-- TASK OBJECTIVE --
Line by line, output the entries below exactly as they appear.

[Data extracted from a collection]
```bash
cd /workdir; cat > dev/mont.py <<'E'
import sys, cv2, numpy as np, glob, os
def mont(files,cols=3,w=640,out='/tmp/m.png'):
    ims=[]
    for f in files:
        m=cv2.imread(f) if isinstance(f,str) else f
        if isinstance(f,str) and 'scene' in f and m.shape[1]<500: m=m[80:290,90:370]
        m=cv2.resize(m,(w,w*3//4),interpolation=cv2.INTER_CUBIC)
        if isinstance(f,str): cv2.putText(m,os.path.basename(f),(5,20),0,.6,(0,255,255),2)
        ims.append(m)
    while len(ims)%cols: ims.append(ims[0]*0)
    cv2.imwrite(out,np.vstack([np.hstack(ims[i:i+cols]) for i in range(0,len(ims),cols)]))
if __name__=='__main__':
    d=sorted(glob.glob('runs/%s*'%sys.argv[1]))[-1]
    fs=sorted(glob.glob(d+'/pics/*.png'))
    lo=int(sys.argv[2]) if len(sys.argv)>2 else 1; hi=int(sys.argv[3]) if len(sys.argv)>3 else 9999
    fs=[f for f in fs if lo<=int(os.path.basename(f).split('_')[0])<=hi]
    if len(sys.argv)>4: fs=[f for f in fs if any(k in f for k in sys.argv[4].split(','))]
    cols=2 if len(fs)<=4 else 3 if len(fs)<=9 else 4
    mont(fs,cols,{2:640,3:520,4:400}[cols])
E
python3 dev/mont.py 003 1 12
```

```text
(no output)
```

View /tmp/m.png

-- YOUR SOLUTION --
```bash
cd /workdir; cat > dev/mont.py <<'E'
import sys, cv2, numpy as np, glob, os
def mont(files,cols=3,w=640,out='/tmp/m.png'):
    ims=[]
    for f in files:
        m=cv2.imread(f) if isinstance(f,str) else f
        if isinstance(f,str) and 'scene' in f and m.shape[1]<500: m=m[80:290,90:370]
        m=cv2.resize(m,(w,w*3//4),interpolation=cv2.INTER_CUBIC)
        if isinstance(f,str): cv2.putText(m,os.path.basename(f),(5,20),0,.6,(0,255,255),2)
        ims.append(m)
    while len(ims)%cols: ims.append(ims[0]*0)
    cv2.imwrite(out,np.vstack([np.hstack(ims[i:i+cols]) for i in range(0,len(ims),cols)]))
if __name__=='__main__':
    d=sorted(glob.glob('runs/%s*'%sys.argv[1]))[-1]
    fs=sorted(glob.glob(d+'/pics/*.png'))
    lo=int(sys.argv[2]) if len(sys.argv)>2 else 1; hi=int(sys.argv[3]) if len(sys.argv)>3 else 9999
    fs=[f for f in fs if lo<=int(os.path.basename(f).split('_')[0])<=hi]
    if len(sys.argv)>4: fs=[f for f in fs if any(k in f for k in sys.argv[4].split(','))]
    cols=2 if len(fs)<=4 else 3 if len(fs)<=9 else 4
    mont(fs,cols,{2:640,3:520,4:400}[cols])
E
python3 dev/mont.py 003 1 12
```

```text
(no output)
```

View /tmp/m.png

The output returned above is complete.